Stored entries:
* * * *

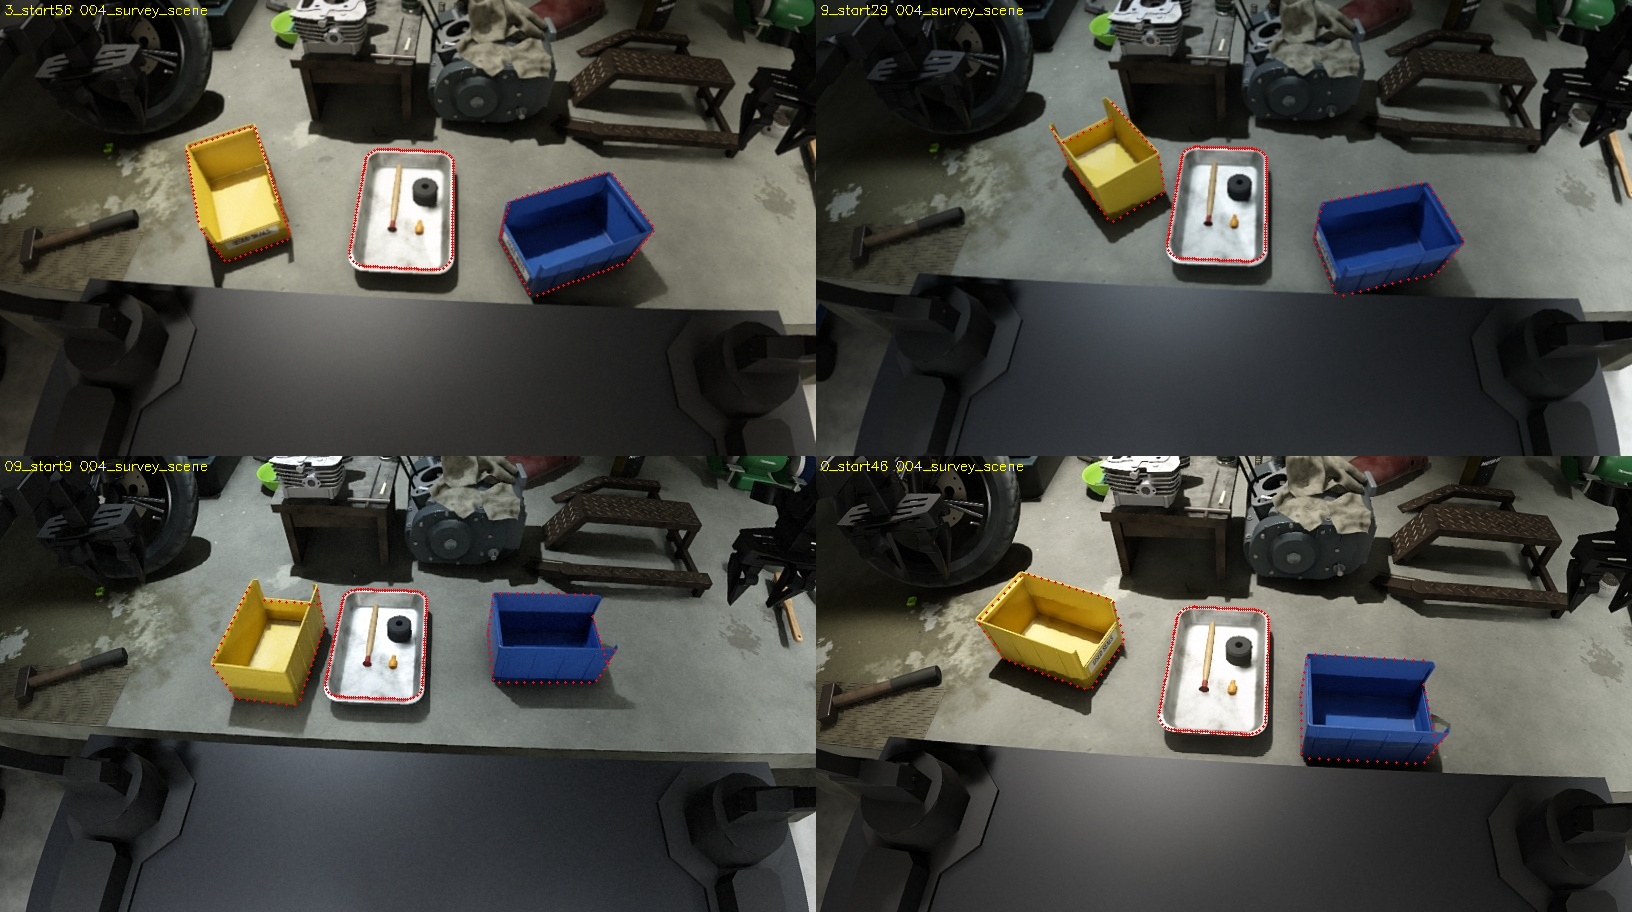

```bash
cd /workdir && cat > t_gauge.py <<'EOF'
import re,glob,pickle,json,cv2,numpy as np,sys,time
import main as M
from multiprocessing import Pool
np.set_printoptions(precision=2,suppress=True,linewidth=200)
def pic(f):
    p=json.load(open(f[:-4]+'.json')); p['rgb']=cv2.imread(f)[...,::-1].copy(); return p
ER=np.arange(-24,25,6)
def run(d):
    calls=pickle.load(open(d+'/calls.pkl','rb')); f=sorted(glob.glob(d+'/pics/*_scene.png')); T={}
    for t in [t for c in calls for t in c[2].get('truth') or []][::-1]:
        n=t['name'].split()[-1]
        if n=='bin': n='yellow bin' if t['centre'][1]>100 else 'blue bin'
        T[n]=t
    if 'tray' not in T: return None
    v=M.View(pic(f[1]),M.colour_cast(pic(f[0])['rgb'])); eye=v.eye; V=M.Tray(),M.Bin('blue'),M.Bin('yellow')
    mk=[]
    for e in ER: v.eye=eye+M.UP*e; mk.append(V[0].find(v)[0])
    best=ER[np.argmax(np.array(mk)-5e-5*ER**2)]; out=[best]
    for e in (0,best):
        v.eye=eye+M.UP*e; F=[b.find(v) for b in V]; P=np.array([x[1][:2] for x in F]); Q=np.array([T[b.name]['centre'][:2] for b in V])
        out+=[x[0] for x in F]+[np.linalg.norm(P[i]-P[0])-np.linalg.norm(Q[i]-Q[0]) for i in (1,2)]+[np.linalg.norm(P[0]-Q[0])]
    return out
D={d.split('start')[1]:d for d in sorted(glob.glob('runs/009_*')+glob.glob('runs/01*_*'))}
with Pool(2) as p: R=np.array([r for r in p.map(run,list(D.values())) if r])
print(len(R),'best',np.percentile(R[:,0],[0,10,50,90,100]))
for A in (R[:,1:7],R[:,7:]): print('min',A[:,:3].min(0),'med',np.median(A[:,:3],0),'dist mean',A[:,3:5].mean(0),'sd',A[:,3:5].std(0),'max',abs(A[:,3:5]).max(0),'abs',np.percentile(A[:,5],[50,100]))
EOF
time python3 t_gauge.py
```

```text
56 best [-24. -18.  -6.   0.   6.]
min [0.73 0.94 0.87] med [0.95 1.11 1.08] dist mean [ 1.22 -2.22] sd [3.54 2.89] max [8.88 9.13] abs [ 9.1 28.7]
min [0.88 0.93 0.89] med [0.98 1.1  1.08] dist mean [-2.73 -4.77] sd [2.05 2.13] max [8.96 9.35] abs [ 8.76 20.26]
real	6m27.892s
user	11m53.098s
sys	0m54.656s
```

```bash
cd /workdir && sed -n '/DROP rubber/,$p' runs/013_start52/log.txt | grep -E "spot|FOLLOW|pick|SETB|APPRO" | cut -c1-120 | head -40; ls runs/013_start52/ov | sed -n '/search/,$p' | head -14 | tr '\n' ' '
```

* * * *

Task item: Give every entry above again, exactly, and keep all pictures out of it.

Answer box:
```bash
cd /workdir && cat > t_gauge.py <<'EOF'
import re,glob,pickle,json,cv2,numpy as np,sys,time
import main as M
from multiprocessing import Pool
np.set_printoptions(precision=2,suppress=True,linewidth=200)
def pic(f):
    p=json.load(open(f[:-4]+'.json')); p['rgb']=cv2.imread(f)[...,::-1].copy(); return p
ER=np.arange(-24,25,6)
def run(d):
    calls=pickle.load(open(d+'/calls.pkl','rb')); f=sorted(glob.glob(d+'/pics/*_scene.png')); T={}
    for t in [t for c in calls for t in c[2].get('truth') or []][::-1]:
        n=t['name'].split()[-1]
        if n=='bin': n='yellow bin' if t['centre'][1]>100 else 'blue bin'
        T[n]=t
    if 'tray' not in T: return None
    v=M.View(pic(f[1]),M.colour_cast(pic(f[0])['rgb'])); eye=v.eye; V=M.Tray(),M.Bin('blue'),M.Bin('yellow')
    mk=[]
    for e in ER: v.eye=eye+M.UP*e; mk.append(V[0].find(v)[0])
    best=ER[np.argmax(np.array(mk)-5e-5*ER**2)]; out=[best]
    for e in (0,best):
        v.eye=eye+M.UP*e; F=[b.find(v) for b in V]; P=np.array([x[1][:2] for x in F]); Q=np.array([T[b.name]['centre'][:2] for b in V])
        out+=[x[0] for x in F]+[np.linalg.norm(P[i]-P[0])-np.linalg.norm(Q[i]-Q[0]) for i in (1,2)]+[np.linalg.norm(P[0]-Q[0])]
    return out
D={d.split('start')[1]:d for d in sorted(glob.glob('runs/009_*')+glob.glob('runs/01*_*'))}
with Pool(2) as p: R=np.array([r for r in p.map(run,list(D.values())) if r])
print(len(R),'best',np.percentile(R[:,0],[0,10,50,90,100]))
for A in (R[:,1:7],R[:,7:]): print('min',A[:,:3].min(0),'med',np.median(A[:,:3],0),'dist mean',A[:,3:5].mean(0),'sd',A[:,3:5].std(0),'max',abs(A[:,3:5]).max(0),'abs',np.percentile(A[:,5],[50,100]))
EOF
time python3 t_gauge.py
```

```text
56 best [-24. -18.  -6.   0.   6.]
min [0.73 0.94 0.87] med [0.95 1.11 1.08] dist mean [ 1.22 -2.22] sd [3.54 2.89] max [8.88 9.13] abs [ 9.1 28.7]
min [0.88 0.93 0.89] med [0.98 1.1  1.08] dist mean [-2.73 -4.77] sd [2.05 2.13] max [8.96 9.35] abs [ 8.76 20.26]
real	6m27.892s
user	11m53.098s
sys	0m54.656s
```

```bash
cd /workdir && sed -n '/DROP rubber/,$p' runs/013_start52/log.txt | grep -E "spot|FOLLOW|pick|SETB|APPRO" | cut -c1-120 | head -40; ls runs/013_start52/ov | sed -n '/search/,$p' | head -14 | tr '\n' ' '
```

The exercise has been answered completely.